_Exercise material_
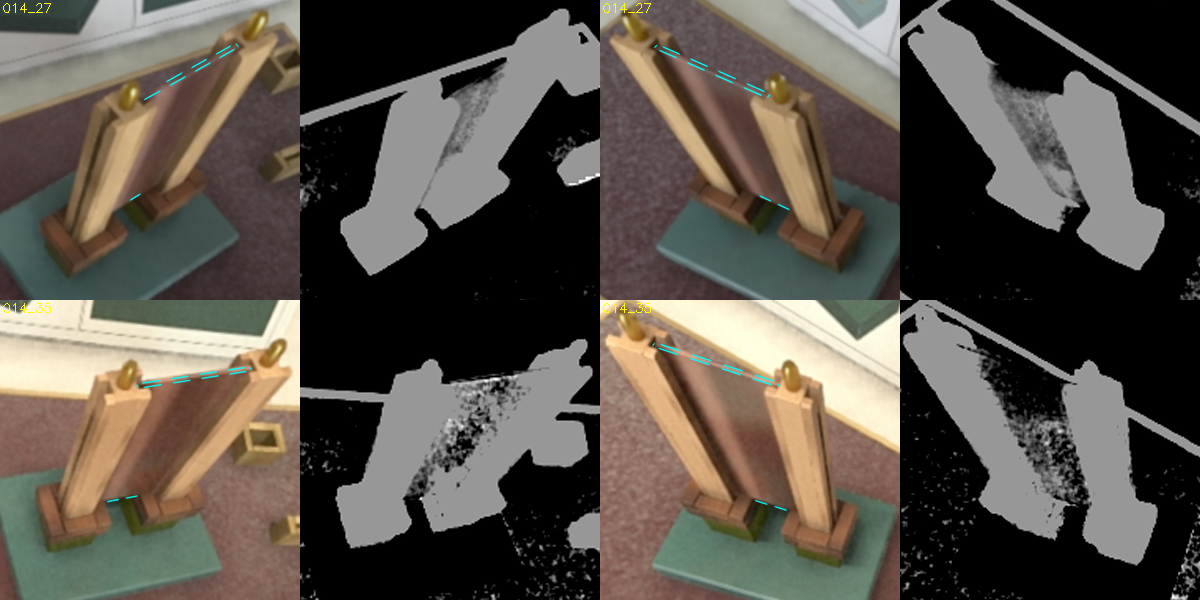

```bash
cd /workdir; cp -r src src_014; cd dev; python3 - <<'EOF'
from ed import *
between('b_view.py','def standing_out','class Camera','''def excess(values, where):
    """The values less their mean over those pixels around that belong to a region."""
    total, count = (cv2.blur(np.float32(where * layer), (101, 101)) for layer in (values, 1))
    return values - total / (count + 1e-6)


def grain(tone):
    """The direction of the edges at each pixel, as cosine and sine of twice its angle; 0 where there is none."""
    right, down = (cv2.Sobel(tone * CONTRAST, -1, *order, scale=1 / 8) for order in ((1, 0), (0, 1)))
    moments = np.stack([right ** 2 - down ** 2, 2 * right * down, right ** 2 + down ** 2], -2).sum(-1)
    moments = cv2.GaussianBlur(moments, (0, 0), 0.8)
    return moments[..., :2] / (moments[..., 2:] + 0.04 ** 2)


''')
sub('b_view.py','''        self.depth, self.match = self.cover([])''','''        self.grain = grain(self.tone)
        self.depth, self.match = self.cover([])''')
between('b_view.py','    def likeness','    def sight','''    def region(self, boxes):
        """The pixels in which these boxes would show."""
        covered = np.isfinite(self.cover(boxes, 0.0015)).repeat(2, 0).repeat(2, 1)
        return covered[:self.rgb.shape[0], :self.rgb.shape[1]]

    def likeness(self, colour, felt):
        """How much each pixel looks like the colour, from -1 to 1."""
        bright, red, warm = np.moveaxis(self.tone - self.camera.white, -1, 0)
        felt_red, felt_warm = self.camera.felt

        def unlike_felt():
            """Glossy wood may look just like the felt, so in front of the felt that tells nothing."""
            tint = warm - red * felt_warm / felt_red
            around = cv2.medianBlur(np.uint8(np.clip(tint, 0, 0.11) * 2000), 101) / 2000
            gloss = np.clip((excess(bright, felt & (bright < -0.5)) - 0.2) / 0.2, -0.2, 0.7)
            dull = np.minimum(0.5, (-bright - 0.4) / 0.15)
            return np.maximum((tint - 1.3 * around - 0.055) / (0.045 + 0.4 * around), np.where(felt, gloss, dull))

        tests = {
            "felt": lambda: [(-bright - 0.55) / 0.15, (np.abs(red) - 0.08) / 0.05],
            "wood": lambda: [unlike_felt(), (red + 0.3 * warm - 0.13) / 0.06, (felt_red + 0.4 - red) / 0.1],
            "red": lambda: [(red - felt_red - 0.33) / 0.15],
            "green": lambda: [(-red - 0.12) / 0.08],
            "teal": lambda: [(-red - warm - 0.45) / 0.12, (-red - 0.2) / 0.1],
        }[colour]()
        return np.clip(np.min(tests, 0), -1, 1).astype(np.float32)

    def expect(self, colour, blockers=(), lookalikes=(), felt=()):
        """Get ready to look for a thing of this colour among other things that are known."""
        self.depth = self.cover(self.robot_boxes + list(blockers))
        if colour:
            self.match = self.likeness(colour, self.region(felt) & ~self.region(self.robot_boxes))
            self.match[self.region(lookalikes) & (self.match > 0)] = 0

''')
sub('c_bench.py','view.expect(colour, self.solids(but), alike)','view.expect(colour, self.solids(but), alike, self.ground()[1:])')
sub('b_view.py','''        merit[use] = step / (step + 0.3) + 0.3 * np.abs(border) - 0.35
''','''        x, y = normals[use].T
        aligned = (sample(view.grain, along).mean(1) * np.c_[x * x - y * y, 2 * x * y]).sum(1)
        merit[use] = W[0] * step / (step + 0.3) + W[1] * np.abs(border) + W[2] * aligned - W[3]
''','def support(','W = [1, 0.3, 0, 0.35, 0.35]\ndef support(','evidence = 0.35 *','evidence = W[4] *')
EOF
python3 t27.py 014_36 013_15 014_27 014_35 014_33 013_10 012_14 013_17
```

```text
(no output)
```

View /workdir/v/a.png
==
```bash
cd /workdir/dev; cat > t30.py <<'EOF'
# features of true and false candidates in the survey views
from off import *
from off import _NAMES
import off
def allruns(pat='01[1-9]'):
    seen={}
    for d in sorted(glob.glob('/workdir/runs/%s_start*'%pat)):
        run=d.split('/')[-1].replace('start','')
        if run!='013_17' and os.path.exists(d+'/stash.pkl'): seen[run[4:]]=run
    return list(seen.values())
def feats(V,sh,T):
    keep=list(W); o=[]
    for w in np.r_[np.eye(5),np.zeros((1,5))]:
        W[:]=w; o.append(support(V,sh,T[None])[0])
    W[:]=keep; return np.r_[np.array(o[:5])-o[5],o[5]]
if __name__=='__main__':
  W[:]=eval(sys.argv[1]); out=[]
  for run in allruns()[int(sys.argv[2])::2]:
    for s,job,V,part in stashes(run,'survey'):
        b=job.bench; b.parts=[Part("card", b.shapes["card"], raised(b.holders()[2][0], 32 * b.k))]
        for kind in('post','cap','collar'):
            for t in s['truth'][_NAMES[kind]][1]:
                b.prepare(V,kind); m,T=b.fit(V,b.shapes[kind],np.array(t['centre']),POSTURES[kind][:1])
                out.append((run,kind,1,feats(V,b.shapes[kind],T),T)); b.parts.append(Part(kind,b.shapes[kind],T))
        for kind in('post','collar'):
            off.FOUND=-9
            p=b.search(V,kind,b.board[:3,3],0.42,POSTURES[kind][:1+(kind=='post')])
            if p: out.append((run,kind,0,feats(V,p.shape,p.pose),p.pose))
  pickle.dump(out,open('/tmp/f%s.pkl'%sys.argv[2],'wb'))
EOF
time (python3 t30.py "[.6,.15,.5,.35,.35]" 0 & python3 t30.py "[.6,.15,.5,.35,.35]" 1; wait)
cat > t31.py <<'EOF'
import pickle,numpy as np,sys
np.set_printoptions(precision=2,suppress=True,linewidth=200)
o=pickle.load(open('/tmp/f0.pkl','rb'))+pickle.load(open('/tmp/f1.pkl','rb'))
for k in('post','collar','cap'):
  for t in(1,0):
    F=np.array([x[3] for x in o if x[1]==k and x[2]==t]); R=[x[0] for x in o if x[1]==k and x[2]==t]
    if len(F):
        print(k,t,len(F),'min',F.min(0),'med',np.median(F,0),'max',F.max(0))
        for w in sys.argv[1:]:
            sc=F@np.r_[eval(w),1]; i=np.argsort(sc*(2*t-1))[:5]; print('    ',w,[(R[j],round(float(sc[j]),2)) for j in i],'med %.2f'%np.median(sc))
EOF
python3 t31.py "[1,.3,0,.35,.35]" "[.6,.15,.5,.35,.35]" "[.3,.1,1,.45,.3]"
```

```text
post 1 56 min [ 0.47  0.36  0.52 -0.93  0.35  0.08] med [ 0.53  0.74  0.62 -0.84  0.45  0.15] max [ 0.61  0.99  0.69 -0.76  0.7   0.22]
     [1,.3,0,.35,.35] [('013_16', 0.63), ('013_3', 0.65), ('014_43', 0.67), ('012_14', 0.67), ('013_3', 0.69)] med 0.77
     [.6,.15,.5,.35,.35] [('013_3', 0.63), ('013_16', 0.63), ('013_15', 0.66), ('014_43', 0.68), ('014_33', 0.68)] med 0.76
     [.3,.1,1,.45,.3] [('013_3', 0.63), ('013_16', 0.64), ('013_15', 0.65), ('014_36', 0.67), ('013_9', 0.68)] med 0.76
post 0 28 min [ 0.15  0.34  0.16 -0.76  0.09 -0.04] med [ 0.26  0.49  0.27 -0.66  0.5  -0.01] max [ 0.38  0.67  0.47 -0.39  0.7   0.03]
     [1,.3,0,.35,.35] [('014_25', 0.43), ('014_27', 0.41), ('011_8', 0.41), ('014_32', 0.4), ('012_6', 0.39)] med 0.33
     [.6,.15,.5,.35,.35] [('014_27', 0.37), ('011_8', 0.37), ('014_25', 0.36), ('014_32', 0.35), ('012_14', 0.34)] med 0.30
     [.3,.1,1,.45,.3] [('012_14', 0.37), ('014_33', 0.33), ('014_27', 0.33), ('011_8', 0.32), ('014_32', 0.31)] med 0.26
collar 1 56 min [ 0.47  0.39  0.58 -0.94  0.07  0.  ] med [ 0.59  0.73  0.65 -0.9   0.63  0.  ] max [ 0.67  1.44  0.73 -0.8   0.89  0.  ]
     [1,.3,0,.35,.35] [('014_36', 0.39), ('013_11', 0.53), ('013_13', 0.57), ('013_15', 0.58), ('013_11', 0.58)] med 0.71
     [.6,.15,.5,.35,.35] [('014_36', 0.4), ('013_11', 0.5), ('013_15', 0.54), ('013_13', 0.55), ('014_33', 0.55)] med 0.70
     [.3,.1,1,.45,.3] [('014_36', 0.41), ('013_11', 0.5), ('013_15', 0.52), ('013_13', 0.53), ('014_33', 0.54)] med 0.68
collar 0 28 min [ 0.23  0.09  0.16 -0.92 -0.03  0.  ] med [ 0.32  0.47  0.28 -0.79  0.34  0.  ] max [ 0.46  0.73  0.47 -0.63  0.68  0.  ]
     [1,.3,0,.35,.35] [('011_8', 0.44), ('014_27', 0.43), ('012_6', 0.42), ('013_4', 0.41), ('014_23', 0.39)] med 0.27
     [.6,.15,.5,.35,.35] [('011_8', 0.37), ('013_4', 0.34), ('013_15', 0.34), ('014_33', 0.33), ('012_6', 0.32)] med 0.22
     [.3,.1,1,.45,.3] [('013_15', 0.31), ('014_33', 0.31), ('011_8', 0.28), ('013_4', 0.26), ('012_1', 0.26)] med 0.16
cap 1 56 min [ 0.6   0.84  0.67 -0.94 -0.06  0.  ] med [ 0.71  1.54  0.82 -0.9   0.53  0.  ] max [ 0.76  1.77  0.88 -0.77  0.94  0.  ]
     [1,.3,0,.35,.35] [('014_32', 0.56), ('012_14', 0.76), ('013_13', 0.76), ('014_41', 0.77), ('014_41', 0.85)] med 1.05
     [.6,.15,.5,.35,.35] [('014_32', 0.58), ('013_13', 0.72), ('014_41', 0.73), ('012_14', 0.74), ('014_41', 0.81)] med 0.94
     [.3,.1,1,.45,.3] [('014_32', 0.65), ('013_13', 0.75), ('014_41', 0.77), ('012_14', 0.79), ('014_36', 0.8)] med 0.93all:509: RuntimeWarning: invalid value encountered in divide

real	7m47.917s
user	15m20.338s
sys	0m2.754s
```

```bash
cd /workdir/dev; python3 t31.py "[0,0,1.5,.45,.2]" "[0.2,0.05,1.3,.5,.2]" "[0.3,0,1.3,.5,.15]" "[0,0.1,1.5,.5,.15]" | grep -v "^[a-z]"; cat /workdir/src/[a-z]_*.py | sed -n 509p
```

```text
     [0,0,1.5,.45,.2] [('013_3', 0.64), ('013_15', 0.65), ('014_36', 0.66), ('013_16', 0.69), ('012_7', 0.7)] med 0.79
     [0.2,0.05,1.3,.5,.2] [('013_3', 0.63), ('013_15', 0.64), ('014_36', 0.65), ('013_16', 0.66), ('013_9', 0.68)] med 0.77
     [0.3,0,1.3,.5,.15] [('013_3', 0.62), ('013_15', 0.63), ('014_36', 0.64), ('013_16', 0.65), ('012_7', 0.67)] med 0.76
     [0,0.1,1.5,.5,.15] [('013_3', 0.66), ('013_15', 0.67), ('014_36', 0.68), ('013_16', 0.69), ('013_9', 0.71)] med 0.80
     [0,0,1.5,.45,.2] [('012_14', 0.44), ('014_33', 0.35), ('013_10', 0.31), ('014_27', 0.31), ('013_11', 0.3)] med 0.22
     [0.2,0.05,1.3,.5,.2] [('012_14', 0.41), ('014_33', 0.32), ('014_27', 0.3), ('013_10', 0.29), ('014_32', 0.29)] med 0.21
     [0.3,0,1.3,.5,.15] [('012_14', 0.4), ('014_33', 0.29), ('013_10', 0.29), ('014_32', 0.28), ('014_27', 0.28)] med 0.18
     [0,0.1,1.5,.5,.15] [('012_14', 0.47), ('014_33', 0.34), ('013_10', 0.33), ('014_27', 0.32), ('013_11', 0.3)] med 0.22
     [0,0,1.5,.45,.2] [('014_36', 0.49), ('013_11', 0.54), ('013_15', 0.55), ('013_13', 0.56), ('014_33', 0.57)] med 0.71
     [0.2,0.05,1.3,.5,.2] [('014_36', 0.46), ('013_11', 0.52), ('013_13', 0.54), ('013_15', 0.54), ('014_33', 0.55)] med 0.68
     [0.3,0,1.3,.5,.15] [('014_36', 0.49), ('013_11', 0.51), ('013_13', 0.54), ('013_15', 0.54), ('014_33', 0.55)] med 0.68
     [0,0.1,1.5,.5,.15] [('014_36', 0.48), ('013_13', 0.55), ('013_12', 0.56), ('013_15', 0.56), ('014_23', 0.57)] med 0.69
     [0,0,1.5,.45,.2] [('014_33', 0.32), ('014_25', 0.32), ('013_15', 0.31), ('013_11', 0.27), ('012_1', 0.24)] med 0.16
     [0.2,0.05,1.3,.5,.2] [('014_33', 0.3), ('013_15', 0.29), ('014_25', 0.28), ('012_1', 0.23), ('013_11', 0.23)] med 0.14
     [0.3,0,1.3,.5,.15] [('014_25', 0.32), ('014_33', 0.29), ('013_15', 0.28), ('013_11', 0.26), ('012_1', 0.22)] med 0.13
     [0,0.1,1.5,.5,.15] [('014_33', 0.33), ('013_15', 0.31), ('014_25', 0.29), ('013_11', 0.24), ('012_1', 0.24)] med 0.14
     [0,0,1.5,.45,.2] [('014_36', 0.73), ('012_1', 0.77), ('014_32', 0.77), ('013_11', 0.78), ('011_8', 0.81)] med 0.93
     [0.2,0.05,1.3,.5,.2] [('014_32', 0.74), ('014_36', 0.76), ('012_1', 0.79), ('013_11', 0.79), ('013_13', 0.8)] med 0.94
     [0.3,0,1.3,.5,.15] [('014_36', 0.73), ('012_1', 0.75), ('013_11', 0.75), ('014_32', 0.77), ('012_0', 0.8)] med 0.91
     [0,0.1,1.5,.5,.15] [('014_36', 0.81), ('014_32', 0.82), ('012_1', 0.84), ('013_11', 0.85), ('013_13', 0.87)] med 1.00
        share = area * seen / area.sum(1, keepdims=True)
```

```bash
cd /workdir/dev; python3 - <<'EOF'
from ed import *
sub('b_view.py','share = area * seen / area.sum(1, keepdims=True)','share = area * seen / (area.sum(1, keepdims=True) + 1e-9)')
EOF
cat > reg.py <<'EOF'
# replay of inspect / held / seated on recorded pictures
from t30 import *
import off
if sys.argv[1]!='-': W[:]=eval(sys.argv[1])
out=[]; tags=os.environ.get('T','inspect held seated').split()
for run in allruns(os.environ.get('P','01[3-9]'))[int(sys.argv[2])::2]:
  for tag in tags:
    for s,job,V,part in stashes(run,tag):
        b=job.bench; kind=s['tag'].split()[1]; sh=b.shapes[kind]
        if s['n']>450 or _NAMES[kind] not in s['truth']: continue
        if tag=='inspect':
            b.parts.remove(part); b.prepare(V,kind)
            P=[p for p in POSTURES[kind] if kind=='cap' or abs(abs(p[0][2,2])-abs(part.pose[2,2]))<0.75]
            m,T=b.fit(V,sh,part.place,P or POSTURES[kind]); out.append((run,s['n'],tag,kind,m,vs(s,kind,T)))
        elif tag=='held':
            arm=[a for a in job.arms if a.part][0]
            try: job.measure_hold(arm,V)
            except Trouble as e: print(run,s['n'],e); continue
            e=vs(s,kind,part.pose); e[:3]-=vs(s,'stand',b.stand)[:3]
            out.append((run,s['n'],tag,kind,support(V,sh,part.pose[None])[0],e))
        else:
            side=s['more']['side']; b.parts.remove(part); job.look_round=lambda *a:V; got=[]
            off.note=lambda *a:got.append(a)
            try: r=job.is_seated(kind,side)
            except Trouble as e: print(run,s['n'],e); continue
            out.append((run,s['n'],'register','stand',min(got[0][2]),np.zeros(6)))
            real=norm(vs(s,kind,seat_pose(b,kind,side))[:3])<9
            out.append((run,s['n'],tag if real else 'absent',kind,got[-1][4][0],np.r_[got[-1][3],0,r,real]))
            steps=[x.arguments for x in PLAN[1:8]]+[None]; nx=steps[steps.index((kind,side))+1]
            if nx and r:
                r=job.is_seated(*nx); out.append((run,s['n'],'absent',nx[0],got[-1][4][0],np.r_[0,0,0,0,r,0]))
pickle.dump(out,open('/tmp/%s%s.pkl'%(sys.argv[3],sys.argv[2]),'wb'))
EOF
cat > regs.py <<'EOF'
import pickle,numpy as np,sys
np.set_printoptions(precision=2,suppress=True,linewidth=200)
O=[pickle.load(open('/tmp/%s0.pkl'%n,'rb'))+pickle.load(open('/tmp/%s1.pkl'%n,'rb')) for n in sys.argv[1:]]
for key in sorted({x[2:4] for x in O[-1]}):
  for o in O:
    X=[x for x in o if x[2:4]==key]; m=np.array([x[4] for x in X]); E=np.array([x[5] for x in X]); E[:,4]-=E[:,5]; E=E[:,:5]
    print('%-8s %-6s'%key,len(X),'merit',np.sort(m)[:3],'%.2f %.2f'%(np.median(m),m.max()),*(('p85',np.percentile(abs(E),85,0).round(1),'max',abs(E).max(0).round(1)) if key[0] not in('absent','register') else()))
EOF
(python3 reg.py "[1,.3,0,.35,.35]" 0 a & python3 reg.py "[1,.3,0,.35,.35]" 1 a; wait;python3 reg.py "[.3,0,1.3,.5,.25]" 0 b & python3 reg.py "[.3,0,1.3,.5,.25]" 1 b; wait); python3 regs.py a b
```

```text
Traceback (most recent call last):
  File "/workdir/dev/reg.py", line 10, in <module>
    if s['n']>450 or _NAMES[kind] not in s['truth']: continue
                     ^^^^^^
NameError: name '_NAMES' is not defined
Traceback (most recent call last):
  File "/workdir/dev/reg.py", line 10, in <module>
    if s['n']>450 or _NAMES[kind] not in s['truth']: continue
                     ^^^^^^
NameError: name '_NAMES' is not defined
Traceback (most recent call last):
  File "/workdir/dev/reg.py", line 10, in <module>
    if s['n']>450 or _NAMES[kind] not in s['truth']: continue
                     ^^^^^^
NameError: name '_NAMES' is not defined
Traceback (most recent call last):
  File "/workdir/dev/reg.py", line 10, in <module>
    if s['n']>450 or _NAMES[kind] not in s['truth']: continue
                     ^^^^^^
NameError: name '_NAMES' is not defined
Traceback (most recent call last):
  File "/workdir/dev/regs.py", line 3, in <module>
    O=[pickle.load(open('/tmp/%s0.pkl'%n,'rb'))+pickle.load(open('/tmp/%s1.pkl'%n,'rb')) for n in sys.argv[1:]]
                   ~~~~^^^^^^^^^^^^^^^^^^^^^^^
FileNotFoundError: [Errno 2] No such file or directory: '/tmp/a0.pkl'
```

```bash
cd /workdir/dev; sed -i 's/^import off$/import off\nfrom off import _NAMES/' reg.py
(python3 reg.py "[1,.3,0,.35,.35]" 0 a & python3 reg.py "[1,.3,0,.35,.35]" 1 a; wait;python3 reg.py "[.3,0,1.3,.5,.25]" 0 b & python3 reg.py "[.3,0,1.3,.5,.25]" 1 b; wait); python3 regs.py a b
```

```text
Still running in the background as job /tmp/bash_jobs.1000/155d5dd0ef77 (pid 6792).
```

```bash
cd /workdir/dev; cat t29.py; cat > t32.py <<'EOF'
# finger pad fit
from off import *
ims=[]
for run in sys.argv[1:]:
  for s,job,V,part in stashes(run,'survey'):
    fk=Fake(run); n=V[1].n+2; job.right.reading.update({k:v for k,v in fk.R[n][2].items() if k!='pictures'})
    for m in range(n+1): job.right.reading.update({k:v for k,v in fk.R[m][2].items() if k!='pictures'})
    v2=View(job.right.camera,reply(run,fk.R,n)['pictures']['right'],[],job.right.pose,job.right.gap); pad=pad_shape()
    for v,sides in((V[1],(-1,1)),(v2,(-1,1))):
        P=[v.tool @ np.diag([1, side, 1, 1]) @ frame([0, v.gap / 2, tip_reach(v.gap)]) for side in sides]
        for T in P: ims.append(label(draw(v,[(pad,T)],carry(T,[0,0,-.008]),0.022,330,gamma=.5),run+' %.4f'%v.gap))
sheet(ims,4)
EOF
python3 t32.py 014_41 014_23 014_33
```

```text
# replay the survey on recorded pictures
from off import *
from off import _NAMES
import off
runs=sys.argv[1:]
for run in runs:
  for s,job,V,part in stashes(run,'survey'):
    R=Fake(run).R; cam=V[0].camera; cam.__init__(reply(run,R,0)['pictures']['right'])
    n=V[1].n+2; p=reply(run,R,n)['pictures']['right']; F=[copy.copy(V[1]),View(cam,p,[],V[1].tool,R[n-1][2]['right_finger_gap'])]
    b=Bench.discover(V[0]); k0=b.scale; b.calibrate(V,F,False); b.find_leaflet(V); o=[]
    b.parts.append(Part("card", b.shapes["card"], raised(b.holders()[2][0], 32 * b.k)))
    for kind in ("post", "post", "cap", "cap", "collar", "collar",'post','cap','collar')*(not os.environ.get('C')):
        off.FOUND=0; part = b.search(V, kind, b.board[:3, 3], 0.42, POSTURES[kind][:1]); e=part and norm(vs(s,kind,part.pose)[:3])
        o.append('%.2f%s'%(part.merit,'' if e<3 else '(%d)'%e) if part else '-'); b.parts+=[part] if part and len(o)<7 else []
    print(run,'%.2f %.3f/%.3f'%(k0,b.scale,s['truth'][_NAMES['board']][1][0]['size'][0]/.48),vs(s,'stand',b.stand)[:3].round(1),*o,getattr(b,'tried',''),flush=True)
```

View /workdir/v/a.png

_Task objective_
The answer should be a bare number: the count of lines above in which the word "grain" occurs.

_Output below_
3